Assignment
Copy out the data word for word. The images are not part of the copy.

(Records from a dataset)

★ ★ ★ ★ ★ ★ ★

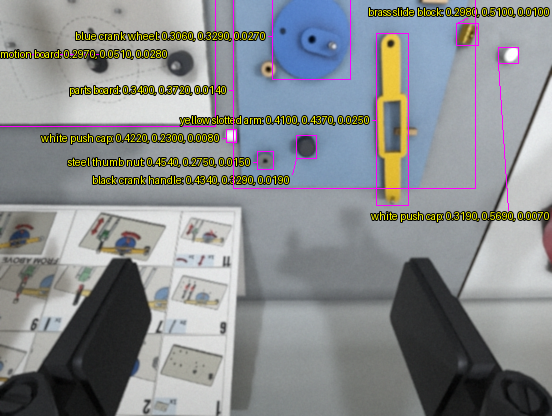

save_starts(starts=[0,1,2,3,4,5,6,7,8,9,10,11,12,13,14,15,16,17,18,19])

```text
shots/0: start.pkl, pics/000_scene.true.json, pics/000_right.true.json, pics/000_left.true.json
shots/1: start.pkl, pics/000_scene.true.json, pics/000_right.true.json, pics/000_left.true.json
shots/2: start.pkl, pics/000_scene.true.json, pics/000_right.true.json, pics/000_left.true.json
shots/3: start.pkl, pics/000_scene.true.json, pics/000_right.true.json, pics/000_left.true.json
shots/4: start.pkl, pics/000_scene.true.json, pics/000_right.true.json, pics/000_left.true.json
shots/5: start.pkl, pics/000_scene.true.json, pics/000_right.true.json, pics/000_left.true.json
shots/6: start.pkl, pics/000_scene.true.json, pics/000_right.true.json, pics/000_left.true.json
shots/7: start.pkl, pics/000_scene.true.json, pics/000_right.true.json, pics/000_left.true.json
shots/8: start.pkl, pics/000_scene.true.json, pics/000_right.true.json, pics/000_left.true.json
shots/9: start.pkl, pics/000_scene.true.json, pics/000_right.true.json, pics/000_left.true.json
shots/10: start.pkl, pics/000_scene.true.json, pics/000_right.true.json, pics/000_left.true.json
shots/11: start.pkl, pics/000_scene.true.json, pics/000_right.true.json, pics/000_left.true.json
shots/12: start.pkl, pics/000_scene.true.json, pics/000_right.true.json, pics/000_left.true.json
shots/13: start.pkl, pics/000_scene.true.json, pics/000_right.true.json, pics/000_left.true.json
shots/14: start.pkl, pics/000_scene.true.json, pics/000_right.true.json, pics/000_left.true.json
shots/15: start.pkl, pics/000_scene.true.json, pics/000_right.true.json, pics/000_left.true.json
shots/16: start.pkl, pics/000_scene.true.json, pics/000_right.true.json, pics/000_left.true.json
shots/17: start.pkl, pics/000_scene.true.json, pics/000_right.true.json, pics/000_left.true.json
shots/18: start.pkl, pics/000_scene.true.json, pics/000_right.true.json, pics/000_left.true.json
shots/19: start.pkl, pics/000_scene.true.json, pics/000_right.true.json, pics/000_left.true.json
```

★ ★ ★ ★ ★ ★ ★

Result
save_starts(starts=[0,1,2,3,4,5,6,7,8,9,10,11,12,13,14,15,16,17,18,19])

```text
shots/0: start.pkl, pics/000_scene.true.json, pics/000_right.true.json, pics/000_left.true.json
shots/1: start.pkl, pics/000_scene.true.json, pics/000_right.true.json, pics/000_left.true.json
shots/2: start.pkl, pics/000_scene.true.json, pics/000_right.true.json, pics/000_left.true.json
shots/3: start.pkl, pics/000_scene.true.json, pics/000_right.true.json, pics/000_left.true.json
shots/4: start.pkl, pics/000_scene.true.json, pics/000_right.true.json, pics/000_left.true.json
shots/5: start.pkl, pics/000_scene.true.json, pics/000_right.true.json, pics/000_left.true.json
shots/6: start.pkl, pics/000_scene.true.json, pics/000_right.true.json, pics/000_left.true.json
shots/7: start.pkl, pics/000_scene.true.json, pics/000_right.true.json, pics/000_left.true.json
shots/8: start.pkl, pics/000_scene.true.json, pics/000_right.true.json, pics/000_left.true.json
shots/9: start.pkl, pics/000_scene.true.json, pics/000_right.true.json, pics/000_left.true.json
shots/10: start.pkl, pics/000_scene.true.json, pics/000_right.true.json, pics/000_left.true.json
shots/11: start.pkl, pics/000_scene.true.json, pics/000_right.true.json, pics/000_left.true.json
shots/12: start.pkl, pics/000_scene.true.json, pics/000_right.true.json, pics/000_left.true.json
shots/13: start.pkl, pics/000_scene.true.json, pics/000_right.true.json, pics/000_left.true.json
shots/14: start.pkl, pics/000_scene.true.json, pics/000_right.true.json, pics/000_left.true.json
shots/15: start.pkl, pics/000_scene.true.json, pics/000_right.true.json, pics/000_left.true.json
shots/16: start.pkl, pics/000_scene.true.json, pics/000_right.true.json, pics/000_left.true.json
shots/17: start.pkl, pics/000_scene.true.json, pics/000_right.true.json, pics/000_left.true.json
shots/18: start.pkl, pics/000_scene.true.json, pics/000_right.true.json, pics/000_left.true.json
shots/19: start.pkl, pics/000_scene.true.json, pics/000_right.true.json, pics/000_left.true.json
```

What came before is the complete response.